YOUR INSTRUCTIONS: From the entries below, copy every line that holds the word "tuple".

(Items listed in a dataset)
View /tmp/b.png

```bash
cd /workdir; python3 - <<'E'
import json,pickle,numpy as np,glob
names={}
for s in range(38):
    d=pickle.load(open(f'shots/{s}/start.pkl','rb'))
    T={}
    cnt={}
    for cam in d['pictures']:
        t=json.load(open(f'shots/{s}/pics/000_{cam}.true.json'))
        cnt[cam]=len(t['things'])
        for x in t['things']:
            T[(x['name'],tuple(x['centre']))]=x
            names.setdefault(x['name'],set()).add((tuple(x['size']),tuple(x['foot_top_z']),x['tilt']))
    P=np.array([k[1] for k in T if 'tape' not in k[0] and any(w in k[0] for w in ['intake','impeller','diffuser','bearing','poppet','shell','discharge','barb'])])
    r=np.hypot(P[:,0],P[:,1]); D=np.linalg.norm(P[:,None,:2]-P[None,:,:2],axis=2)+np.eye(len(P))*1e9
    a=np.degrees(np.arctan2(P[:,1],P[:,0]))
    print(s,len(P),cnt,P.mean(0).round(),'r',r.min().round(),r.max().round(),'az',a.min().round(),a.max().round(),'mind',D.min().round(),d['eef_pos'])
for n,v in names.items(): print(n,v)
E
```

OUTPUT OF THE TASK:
            T[(x['name'],tuple(x['centre']))]=x
            names.setdefault(x['name'],set()).add((tuple(x['size']),tuple(x['foot_top_z']),x['tilt']))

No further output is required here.